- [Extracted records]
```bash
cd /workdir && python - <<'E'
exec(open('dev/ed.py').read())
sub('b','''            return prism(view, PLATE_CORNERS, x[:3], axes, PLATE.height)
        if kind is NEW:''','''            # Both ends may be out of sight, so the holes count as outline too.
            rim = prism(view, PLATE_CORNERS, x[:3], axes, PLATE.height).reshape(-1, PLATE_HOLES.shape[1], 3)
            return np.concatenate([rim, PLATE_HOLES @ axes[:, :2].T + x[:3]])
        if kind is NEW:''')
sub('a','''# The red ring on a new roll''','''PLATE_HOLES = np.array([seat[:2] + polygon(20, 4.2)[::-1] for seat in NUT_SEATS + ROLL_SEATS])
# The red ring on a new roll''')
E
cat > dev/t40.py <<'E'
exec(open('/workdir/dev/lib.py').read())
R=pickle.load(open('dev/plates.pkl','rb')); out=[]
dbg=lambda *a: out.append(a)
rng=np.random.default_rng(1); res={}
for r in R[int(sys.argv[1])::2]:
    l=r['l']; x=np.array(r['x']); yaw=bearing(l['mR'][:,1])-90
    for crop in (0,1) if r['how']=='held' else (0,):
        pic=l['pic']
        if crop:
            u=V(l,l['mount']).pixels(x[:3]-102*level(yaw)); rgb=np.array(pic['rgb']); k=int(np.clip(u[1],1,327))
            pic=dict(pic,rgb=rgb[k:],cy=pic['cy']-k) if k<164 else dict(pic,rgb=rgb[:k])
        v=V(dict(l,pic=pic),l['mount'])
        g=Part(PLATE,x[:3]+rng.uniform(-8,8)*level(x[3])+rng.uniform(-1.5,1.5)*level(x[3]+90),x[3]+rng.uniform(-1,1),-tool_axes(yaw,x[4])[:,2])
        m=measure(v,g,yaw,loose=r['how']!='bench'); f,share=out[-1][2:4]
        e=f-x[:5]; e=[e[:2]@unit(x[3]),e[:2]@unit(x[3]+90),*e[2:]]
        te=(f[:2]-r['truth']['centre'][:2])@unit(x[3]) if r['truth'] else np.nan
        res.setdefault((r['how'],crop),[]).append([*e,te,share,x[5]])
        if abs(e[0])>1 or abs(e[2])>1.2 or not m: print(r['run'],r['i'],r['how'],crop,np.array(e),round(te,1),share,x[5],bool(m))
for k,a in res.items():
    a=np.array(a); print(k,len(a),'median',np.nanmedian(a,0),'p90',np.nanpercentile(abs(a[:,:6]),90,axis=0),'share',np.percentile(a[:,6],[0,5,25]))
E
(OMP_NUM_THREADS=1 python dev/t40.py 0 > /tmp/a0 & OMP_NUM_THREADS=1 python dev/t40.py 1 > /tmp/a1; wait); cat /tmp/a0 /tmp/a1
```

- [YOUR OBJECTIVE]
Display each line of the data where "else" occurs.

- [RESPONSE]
    for crop in (0,1) if r['how']=='held' else (0,):
            pic=dict(pic,rgb=rgb[k:],cy=pic['cy']-k) if k<164 else dict(pic,rgb=rgb[:k])
        te=(f[:2]-r['truth']['centre'][:2])@unit(x[3]) if r['truth'] else np.nan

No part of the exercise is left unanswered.